FEBRUARY 13: The more often Yashwant Sinha promises to deliver a harsh budget, the more the markets seem to love it. In the last fortnight he has used the word rather too often for the general comfort but has been met with record-breaking highs in the stock markets. The Sensex climb to 6000 last week is surely due, at least partly, to the relief that the government is seized of the importance of balancing its books and intends seriously to tame the fiscal deficit which has gone out of control again this year.
The markets certainly cannot be expecting much more by way of reform signals. There have been plenty of those already and after the announcements of the last three months, it is taken for granted that the process will continue. It would seem 8220;harsh8221; is taken to mean a push for fiscal prudence, expenditure and subsidy cuts and, at long last, PSU disinvestment. If a higher rate of public savings is achieved, there will more to invest in the infrastructure. That would explain why 8220;harsh8221; is good newsin some places.
Beyond the euphoria there is cause for concern. Inequalities are growing. President K R Narayanan was right to caution against forgetting the millions of poor and oppressed people whom economic reform has passed by until now.
Unless they are able to participate actively in the opportunities being created by economic growth and by the revolution in technology, their standards of living will not rise rapidly. Many studies of the post-reform period confirm this. From the Planning Commission, Montek Ahluwalia warns of social and political explosions if the worsening disparities between states are not reduced. States like Maharashtra, Gujarat and Andhra Pradesh grow at 9 to 10 percent annually. Uttar Pradesh, Bihar and Orissa show low 1.5 percent rates of growth, a decline from earlier years.

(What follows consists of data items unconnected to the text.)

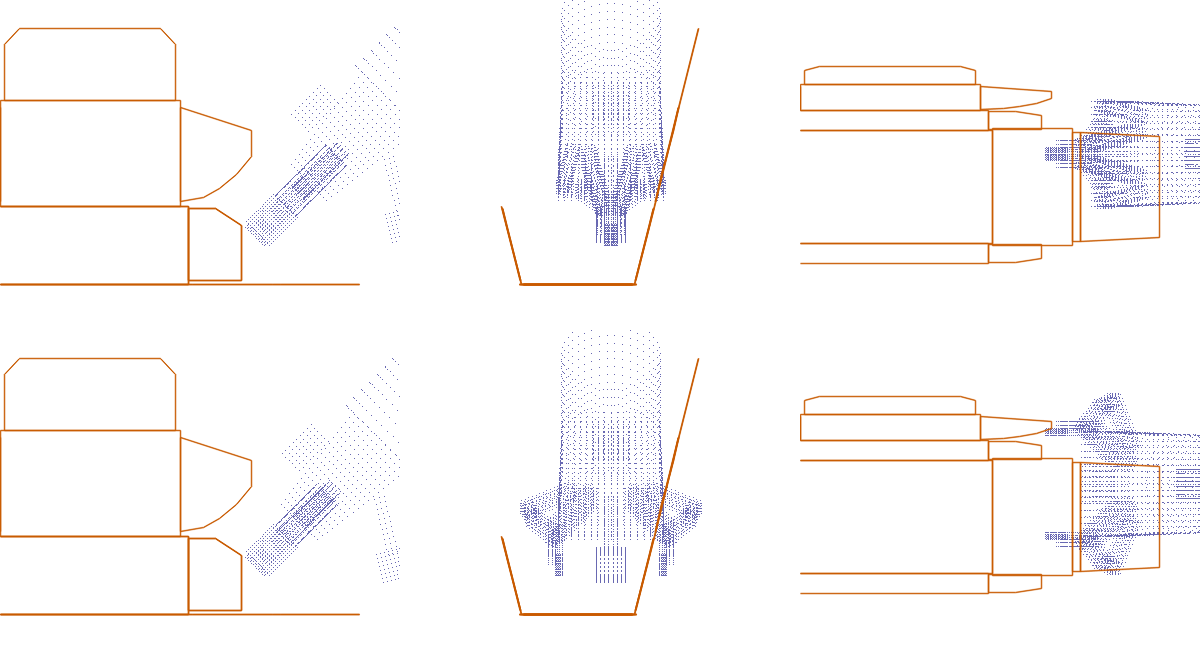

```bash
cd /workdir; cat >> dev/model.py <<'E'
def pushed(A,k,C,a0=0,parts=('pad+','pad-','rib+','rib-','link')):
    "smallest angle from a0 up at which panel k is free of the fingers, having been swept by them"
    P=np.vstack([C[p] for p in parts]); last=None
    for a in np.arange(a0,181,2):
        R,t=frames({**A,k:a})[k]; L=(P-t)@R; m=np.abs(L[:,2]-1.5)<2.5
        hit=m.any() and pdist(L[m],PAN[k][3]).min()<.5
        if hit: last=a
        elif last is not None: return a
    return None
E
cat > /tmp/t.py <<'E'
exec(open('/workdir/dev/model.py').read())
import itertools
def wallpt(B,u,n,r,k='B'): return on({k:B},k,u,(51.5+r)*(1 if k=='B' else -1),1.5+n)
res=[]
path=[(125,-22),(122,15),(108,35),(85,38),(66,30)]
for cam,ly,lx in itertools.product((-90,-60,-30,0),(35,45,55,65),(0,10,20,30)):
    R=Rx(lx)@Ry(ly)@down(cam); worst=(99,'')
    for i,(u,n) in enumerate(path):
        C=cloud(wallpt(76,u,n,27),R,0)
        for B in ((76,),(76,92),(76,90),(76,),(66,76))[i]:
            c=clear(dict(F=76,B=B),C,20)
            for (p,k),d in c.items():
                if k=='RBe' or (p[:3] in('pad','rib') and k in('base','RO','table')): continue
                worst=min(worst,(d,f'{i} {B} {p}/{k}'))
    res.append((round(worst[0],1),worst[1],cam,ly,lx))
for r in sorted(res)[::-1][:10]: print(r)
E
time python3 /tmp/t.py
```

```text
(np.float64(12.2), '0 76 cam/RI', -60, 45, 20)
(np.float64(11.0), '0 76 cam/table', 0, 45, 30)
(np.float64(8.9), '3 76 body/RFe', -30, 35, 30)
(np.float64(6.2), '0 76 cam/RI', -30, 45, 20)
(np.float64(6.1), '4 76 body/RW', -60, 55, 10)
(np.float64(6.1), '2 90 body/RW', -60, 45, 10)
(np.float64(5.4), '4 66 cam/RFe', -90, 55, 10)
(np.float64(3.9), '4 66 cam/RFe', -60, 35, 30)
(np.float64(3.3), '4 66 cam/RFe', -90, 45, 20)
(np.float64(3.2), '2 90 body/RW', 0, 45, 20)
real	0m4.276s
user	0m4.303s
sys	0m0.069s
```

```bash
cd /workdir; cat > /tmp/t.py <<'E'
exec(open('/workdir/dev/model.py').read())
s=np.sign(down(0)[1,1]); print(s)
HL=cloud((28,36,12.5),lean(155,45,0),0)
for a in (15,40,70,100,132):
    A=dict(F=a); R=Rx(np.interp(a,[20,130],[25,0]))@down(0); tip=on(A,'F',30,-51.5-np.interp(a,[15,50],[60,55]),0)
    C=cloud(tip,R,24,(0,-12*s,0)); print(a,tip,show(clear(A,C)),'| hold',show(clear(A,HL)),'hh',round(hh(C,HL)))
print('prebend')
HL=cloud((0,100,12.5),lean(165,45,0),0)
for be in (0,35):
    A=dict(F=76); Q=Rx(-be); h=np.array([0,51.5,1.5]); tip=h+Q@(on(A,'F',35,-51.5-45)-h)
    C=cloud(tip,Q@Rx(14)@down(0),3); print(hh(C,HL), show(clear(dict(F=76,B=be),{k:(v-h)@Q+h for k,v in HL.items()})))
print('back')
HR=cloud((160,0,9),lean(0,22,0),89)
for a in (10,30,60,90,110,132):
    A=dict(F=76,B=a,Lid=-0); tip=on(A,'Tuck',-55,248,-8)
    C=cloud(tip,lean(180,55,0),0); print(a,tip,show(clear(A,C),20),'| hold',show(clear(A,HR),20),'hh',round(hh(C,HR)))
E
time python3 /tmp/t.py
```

In short, states which account for one in three of all Indians are not only poor they are worse off than before.
What can the Finance Minister do about the darkness beyond the neon light of the bourses? Plenty. It is believed he intends cutting expenditure on some development programmes. He must be very careful here to make sure the deprived and inarticulate are not hit and must substitute wasteful programmes with socio-economic interventions which are effective.
Agriculture supports 70 percent of the population but has been terribly neglected. The result is the poor growth rates of the recent years. Investment in agriculture and the rural infrastructure must be major thrust areas. Finally, the backward states need somehow to be goaded into being forward-looking. The Centre can use carrot and stick but that is going to be harder with greater devolution of financial resources. It can also try the institutional approach. But the best catalyst for change is probably the private sector, not in the form of unregulated, underdeveloped small scale units but medium and large all-India corporations and MNCs. Since the poorstates on their own are unable to attract such private investment, central policies and programmes should be focussed on bringing in the private sector on a scale that would impact on the economic and social lives of those states.